President Trump told military leaders that there is no room for prejudice, bigotry or hate in the United States — roughly a month after banning transgender servicemen and -women from the Armed Forces.
Sarah Kate Ellis, the president and CEO of GLAAD, told Yahoo News Tuesday that Trump’s appeal to tolerance in his speech the night before was “laughable” in light of the policies of his administration.
“It’s downright laughable for President Trump to call for a ‘love of all people’ when his administration has repeatedly tried to move policies that discriminate and to promote prejudice against LGBTQ Americans and other marginalized communities,” she said. “From trying to ban transgender troops who just want to serve this country to filling his administration with known anti-LGBTQ activists, Trump’s words are disingenuous and embody fake news.”
The commander in chief’s comments came toward the beginning of a speech outlining his strategy for military operations in Afghanistan and South Asia. He took a few moments to praise the men and women of the military for transcending “every line of race, ethnicity, creed and color to serve together.”
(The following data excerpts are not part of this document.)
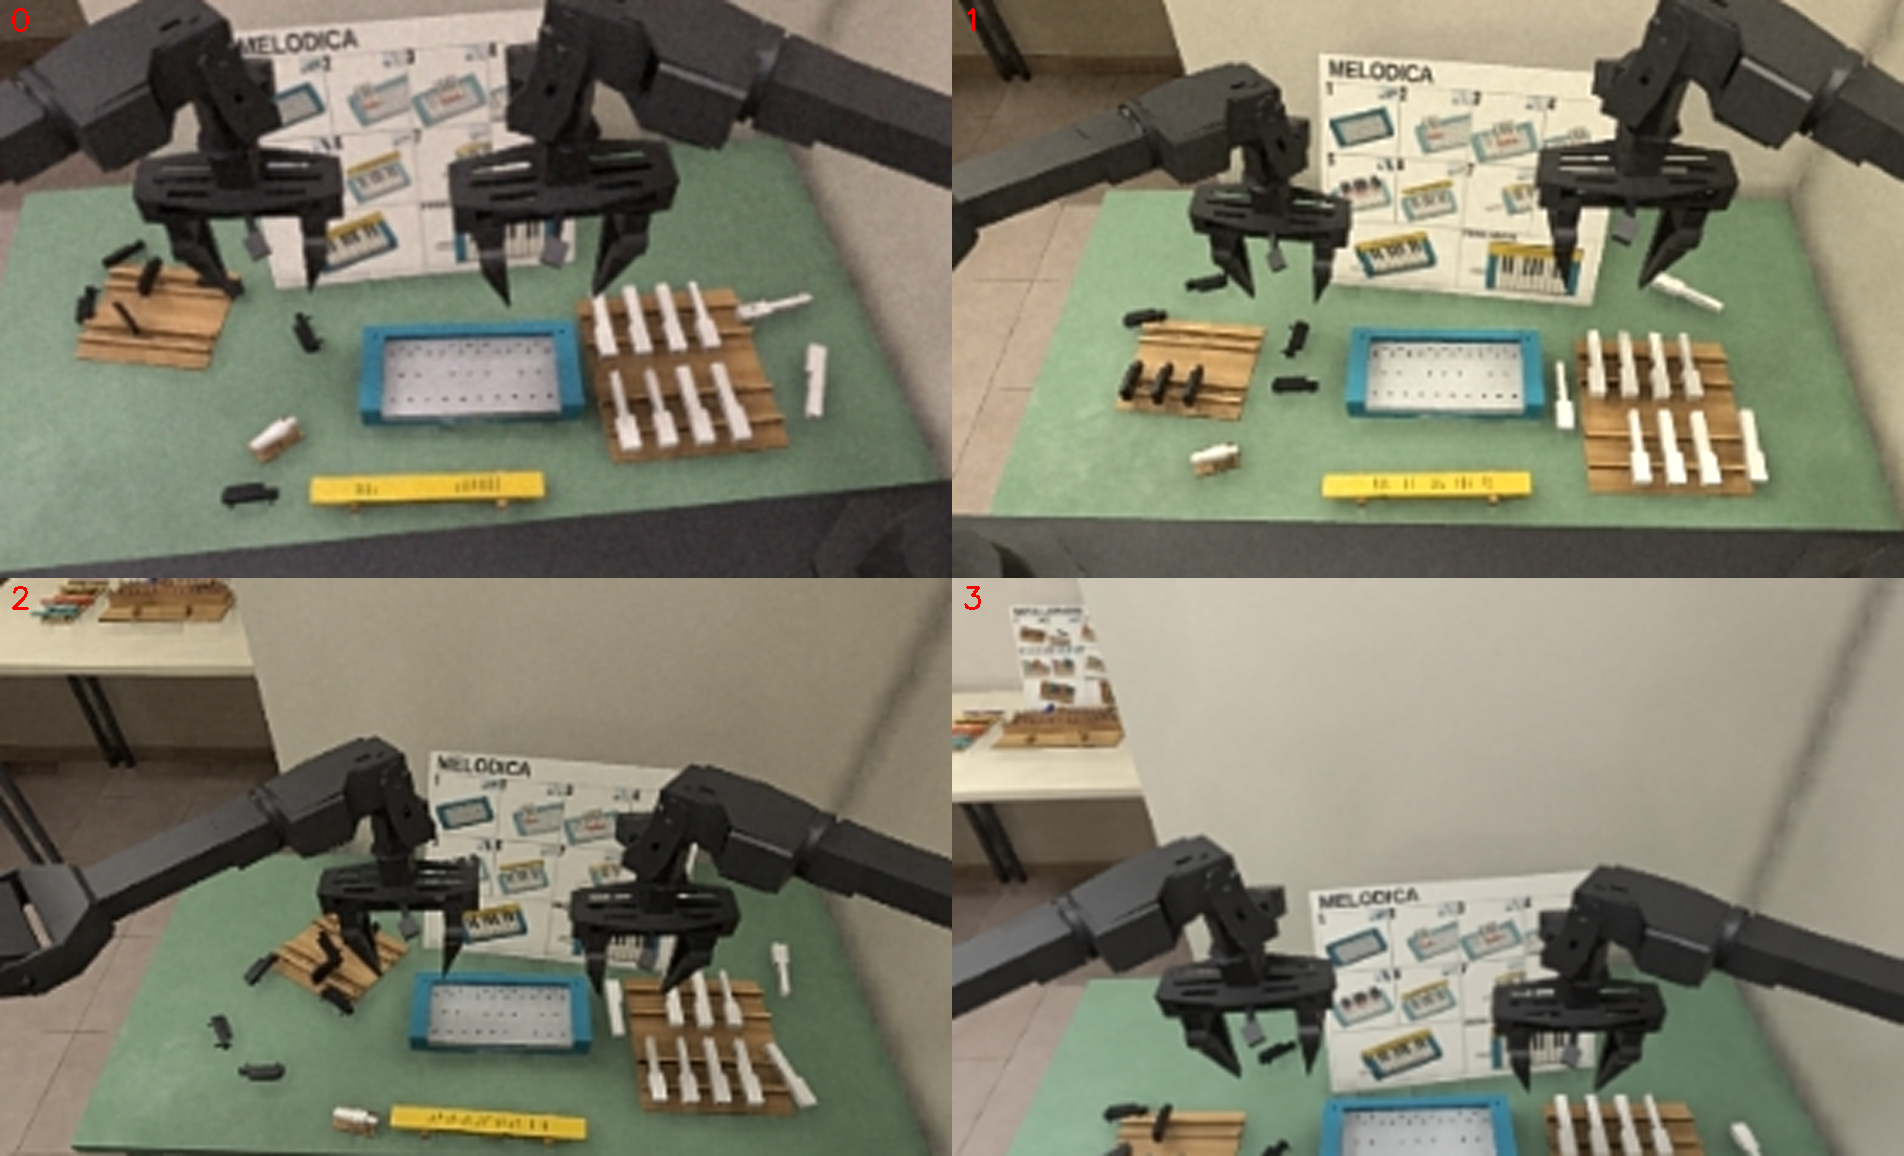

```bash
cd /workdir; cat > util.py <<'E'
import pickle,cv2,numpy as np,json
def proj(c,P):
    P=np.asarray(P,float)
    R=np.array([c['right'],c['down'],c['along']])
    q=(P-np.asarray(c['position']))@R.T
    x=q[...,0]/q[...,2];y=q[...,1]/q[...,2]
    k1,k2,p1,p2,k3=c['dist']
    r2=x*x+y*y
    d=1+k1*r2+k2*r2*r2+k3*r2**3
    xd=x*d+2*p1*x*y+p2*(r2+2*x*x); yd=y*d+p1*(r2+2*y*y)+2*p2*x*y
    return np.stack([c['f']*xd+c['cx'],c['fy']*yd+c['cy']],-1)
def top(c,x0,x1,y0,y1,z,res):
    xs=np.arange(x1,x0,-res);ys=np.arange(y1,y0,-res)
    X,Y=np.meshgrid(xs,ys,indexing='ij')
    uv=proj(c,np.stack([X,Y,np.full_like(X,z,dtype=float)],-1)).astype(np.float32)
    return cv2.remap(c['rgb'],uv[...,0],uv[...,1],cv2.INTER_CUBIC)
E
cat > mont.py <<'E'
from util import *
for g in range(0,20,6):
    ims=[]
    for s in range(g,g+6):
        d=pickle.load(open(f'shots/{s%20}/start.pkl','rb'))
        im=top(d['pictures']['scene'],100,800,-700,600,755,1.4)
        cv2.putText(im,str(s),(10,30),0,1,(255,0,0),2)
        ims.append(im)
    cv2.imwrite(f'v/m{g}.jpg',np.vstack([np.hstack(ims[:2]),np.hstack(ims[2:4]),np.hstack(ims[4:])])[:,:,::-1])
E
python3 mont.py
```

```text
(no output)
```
“The soldier understands what we, as a nation, too often forget: that a wound inflicted upon a single member of our community is a wound inflicted upon us all. When one part of America hurts, we all hurt. And when one citizen suffers an injustice, we all suffer together,” Trump said at the Fort Myer Army base, adjacent to Arlington National Cemetery.
“Loyalty to our nation demands loyalty to one another. Love for America requires love for all of its people. When we open our hearts to patriotism, there is no room for prejudice, no place for bigotry and no tolerance for hate.”
Just weeks earlier, Trump announced that the U.S. government would not accept transgender people to “serve in any capacity” in the military. He said the Armed Forces could not bother with “the tremendous medical costs and disruption” of transgender people while focusing on military victory.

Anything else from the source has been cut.